Key participants include issuers like Royal Dutch Shell, Samsung Electronics, Reliance Industries; depositary banks such as The Bank of New York Mellon and Citibank; underwriters and bookrunners like Goldman Sachs and JPMorgan Chase; custodians such as State Street; and brokers including Interactive Brokers and Charles Schwab. The issuance process engages investment banks, legal counsel from firms like Allen & Overy, Linklaters, auditors such as PricewaterhouseCoopers, Deloitte, and rating agencies like Moody's Investors Service, Standard & Poor's, Fitch Ratings. Listings involve exchanges like London Stock Exchange, Luxembourg Stock Exchange, Frankfurt Stock Exchange and market makers such as Citadel Securities.
Advantages include expanded investor reach used by conglomerates such as Berkshire Hathaway, Siemens, greater liquidity via markets including NYSE Euronext, easier cross‑border fundraising alongside instruments like Eurobond and enhanced visibility with analysts at Goldman Sachs Research, Morgan Stanley Research. Risks encompass currency exposure managed by treasuries of HSBC, Barclays, counterparty risk tied to depositary banks, legal risk across jurisdictions exemplified by disputes in Delaware Court of Chancery or High Court of Justice (England and Wales), and market risk during events like the 2008 financial crisis or COVID‑19 pandemic that affected global trading.

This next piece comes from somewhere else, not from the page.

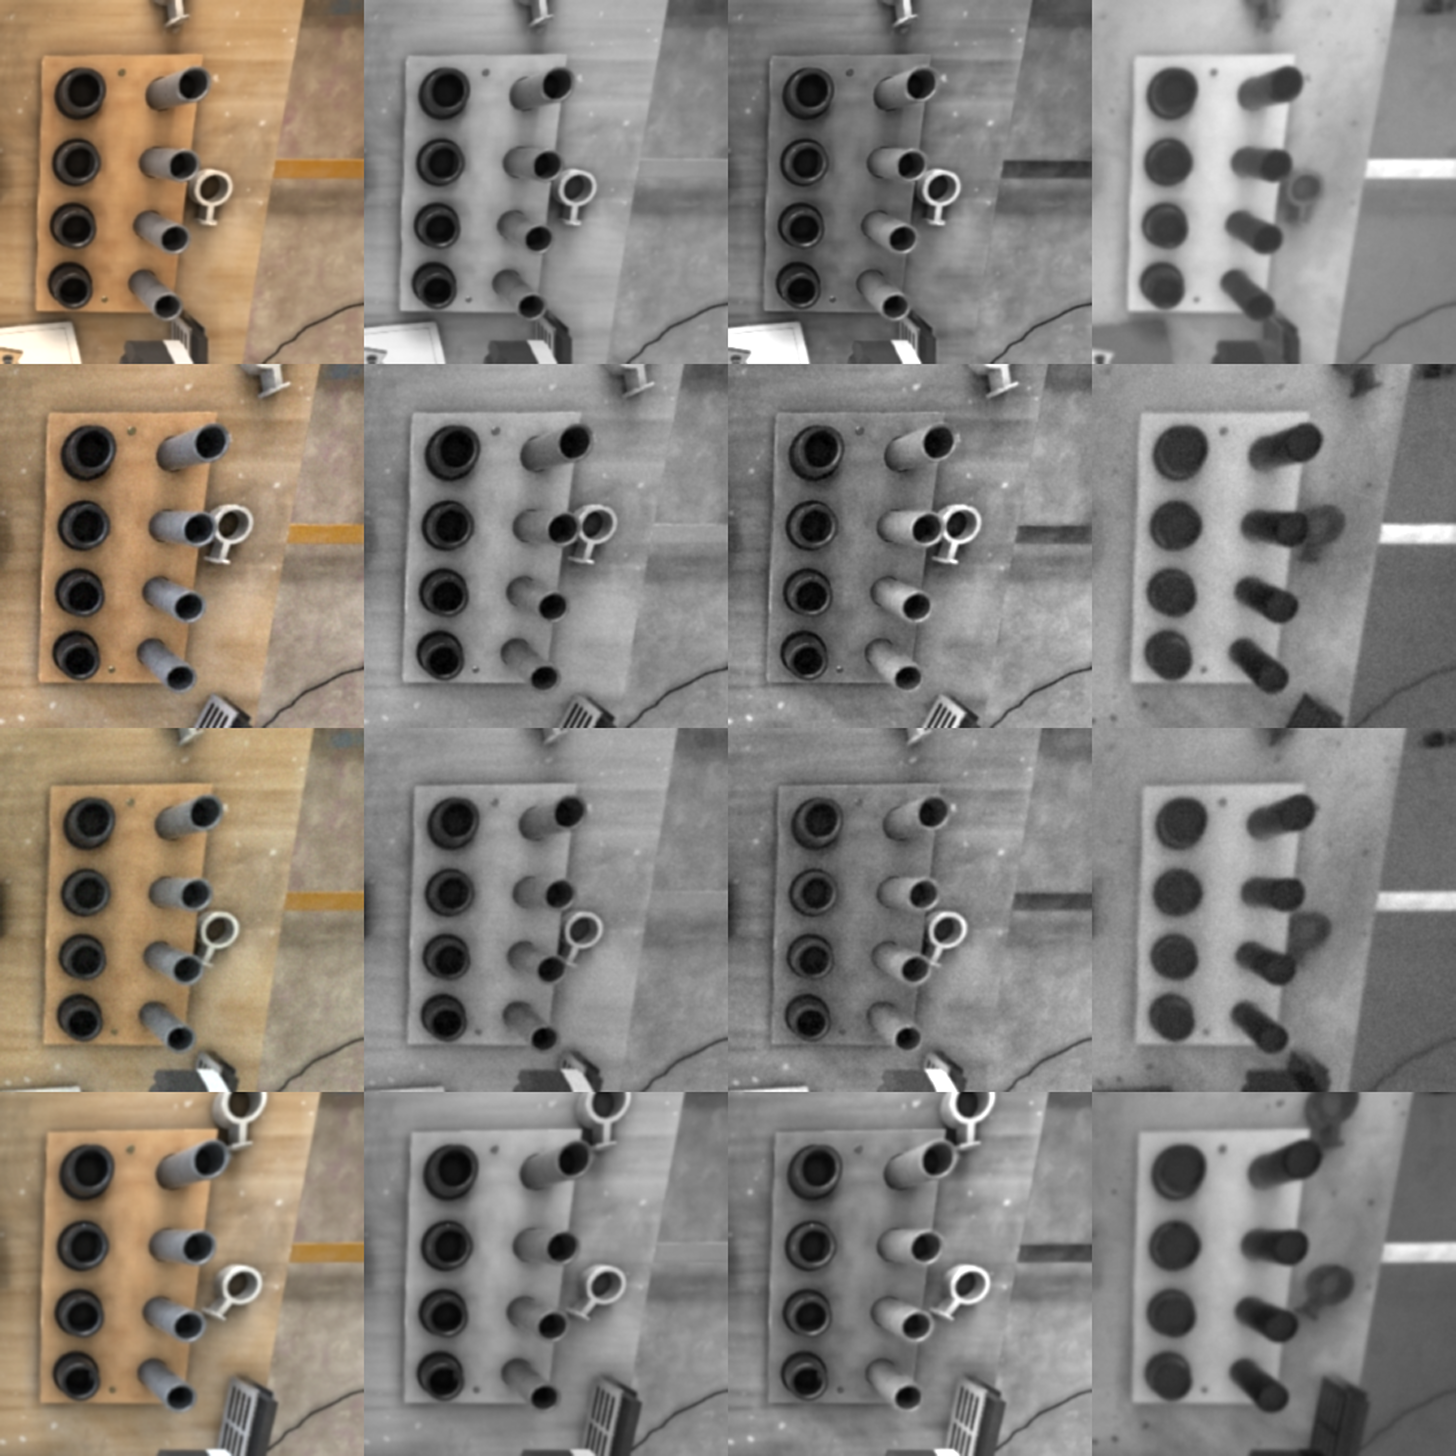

The development of depositary receipt mechanisms traces to cross‑border finance milestones involving institutions such as J.P. Morgan, Brown Brothers Harriman, with market evolution marked by listings of companies like British Petroleum, Sony Corporation, Tata Steel on foreign venues. Regulatory milestones include actions by the Securities and Exchange Commission and directives from the European Commission that shaped practices after episodes such as the 1997 Asian financial crisis and the Global Financial Crisis (2007–2008). Notable issuances and restructurings involved corporations including Gazprom, Vale S.A., and landmark legal disputes in forums like International Court of Justice and national courts affecting cross‑border securities law.